Dengan penuh emosi, Christian melangkah masuk, matanya membara. Tanpa ragu, tangannya meraih asbak yang berada di atas meja, langsung melemparkan benda itu ke arah Calvin yang duduk di kursi kerjanya.

"Brak!" Lemparan tersebut meleset, tidak mengenai sasaran karena Calvin yang dengan cepat menghindar. Wajahnya tampak pucat ketakutan melihat kegilaan adiknya.

Para pemegang saham dikejutkan dengan aksi nekat pengurus perusahaan mereka itu. Mereka saling berpandangan, bingung dan takut.

"Bajingan! Kau melakukan kesalahan dan kau melemparkan kesalahan itu ke orang lain!" bentak Christian dengan suara lantang, suaranya menggema di ruangan tersebut. Tanpa ragu, ia menyapu vas bunga yang berada di meja hingga jatuh ke lantai dan pecah berantakan, serpihan kaca tersebar di mana-mana.

Emosi Christian langsung meledak setelah mengetahui sang kakak yang menyebabkan insiden yang terjadi di desa tersebut!

Calvin yang cemas berusaha untuk tenang, sementara pemegang saham lainnya langsung beranjak dari ruangan itu sambil ketakutan, meninggalkan suasana yang tegang dan penuh ketidakpastian."Christian, apa yang kamu lakukan?

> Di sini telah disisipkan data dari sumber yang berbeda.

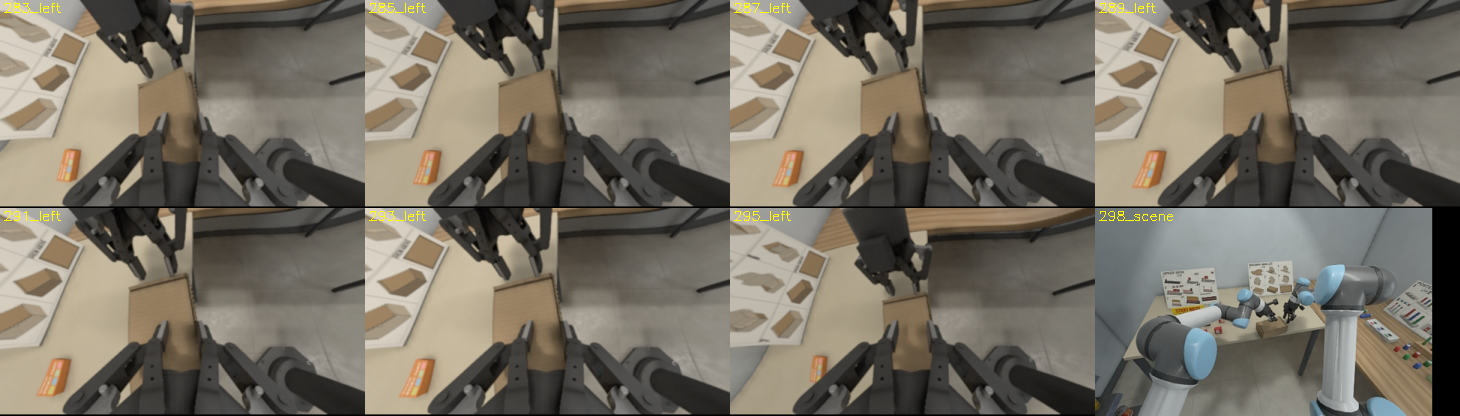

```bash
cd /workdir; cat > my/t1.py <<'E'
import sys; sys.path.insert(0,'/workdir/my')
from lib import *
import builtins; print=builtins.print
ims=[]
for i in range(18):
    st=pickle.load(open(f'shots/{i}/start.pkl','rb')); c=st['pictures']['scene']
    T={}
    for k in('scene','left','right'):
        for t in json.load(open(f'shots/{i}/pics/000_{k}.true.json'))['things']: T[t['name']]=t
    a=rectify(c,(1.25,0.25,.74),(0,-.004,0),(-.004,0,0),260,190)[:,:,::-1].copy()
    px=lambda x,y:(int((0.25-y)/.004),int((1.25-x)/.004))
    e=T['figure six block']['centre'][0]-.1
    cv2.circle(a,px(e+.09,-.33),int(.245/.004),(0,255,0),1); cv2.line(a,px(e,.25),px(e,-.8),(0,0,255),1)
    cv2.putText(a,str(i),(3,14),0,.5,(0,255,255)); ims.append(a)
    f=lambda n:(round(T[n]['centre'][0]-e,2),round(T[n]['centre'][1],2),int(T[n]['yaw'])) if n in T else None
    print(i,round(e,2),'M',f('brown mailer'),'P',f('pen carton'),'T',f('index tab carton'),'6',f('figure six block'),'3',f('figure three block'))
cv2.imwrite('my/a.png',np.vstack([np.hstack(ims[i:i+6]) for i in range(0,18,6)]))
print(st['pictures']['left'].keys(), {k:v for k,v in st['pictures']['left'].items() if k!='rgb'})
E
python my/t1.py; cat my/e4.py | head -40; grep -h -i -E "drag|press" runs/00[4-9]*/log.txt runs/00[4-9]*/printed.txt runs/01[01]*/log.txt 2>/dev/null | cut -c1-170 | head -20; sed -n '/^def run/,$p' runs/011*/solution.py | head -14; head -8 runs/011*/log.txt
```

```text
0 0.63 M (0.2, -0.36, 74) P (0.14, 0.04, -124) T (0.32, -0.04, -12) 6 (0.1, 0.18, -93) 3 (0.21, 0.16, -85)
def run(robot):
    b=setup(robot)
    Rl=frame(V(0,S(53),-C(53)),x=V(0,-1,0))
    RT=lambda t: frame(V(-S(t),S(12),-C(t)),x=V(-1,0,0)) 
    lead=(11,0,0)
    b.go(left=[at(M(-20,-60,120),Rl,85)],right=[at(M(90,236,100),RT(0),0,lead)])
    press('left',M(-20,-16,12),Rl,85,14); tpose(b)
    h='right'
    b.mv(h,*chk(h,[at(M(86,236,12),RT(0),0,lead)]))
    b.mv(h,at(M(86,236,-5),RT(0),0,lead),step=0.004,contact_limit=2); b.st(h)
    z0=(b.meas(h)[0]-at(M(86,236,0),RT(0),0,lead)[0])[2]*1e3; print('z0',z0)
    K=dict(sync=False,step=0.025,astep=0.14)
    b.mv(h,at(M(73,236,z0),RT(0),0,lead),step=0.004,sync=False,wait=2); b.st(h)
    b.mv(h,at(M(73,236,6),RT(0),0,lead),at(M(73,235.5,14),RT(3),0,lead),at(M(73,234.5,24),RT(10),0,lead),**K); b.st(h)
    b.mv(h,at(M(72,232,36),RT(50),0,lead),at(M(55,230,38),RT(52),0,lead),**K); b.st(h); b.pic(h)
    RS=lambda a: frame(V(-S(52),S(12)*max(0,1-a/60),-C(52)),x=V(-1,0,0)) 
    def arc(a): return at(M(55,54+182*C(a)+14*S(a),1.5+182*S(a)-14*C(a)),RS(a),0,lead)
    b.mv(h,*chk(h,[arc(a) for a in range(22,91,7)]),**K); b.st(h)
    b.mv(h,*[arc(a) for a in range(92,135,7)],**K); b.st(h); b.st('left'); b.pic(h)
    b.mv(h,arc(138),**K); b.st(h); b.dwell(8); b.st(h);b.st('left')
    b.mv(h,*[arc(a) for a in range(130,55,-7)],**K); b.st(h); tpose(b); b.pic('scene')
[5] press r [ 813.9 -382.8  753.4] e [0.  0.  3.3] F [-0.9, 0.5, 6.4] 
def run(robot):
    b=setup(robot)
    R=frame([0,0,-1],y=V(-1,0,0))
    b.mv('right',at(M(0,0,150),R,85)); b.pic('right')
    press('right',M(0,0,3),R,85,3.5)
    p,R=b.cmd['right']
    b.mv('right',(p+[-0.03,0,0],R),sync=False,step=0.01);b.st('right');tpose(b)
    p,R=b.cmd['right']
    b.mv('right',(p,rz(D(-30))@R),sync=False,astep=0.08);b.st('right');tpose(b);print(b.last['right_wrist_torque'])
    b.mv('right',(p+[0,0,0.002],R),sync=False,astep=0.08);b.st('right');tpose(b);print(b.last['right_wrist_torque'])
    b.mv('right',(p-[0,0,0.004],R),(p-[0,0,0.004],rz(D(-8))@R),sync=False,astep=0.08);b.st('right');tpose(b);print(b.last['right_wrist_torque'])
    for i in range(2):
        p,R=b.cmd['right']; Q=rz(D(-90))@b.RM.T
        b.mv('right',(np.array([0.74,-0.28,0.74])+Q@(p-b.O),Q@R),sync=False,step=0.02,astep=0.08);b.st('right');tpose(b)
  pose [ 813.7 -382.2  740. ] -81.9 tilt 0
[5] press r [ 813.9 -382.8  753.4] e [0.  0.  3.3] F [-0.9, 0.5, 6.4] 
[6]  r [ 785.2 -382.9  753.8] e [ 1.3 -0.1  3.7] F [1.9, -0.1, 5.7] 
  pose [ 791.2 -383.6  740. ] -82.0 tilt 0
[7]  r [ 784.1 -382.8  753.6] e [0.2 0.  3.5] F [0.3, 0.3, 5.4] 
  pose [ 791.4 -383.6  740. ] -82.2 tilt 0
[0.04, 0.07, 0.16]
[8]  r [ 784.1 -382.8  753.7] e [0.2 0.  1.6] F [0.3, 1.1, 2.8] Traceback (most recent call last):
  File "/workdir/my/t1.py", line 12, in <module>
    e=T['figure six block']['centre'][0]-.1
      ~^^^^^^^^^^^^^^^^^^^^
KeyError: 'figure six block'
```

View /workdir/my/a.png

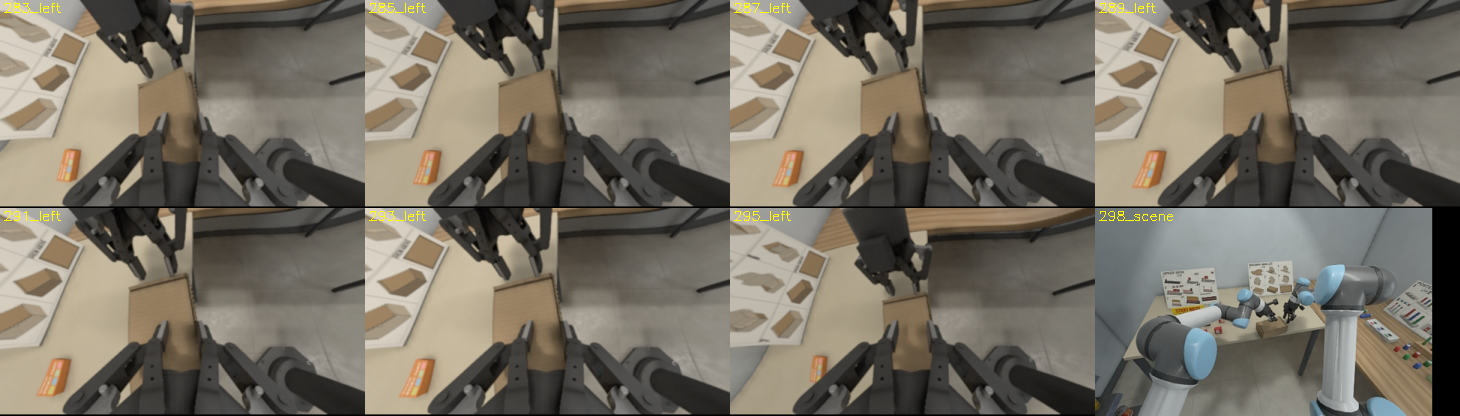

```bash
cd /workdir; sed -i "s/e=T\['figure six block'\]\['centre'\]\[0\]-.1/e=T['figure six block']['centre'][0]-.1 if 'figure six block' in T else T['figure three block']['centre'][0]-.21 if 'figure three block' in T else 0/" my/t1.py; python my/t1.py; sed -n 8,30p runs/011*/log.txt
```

Seharusnya kamu merawat dirimu di rumah sakit," ujar Calvin dengan nada khawatir, mencoba meredakan ketegangan.

"Bajingan sepertimu hanya ingin mendapatkan posisi tertinggi. Oleh karena itu kau sengaja melakukan tindakan kekerasan terhadap warga desa sehingga ada yang meninggal dengan mengunakan namaku. Luar biasa sekali," ujar Christian sambil menahan sakit dari bekas lukanya yang baru dijahit.

"Christian, aku menggunakan namamu hanya demi kebaikanmu juga. Kalau berhasil, kamu yang dapat jasanya," kata Calvin, berusaha membela diri.

"Aku tidak butuh jasa apapun. Sudah kukatakan aku akan mengurusnya. Papa telah memberiku perintah untuk melakukannya, dan kenapa saat ini kau harus ikut campur?" jawab Christian dengan tegas, tatapannya penuh kekecewaan.

"Lebih baik kita jangan bertengkar hanya karena warga desa itu. Tidak penting sama sekali. Kita adalah adik kakak," ucap Calvin yang berusaha menenangkan adiknya.

"Kakak? Kalau kau menganggapku sebagai adikmu sendiri, maka kau tidak akan bertindak tanpa sepengetahuanku. Satu nyawa yang berusia usia 70 tahun harus meninggal sia-sia karena ulahmu, dan dirimu masih duduk di sini dengan santai," kata Christian, tatapannya semakin tajam.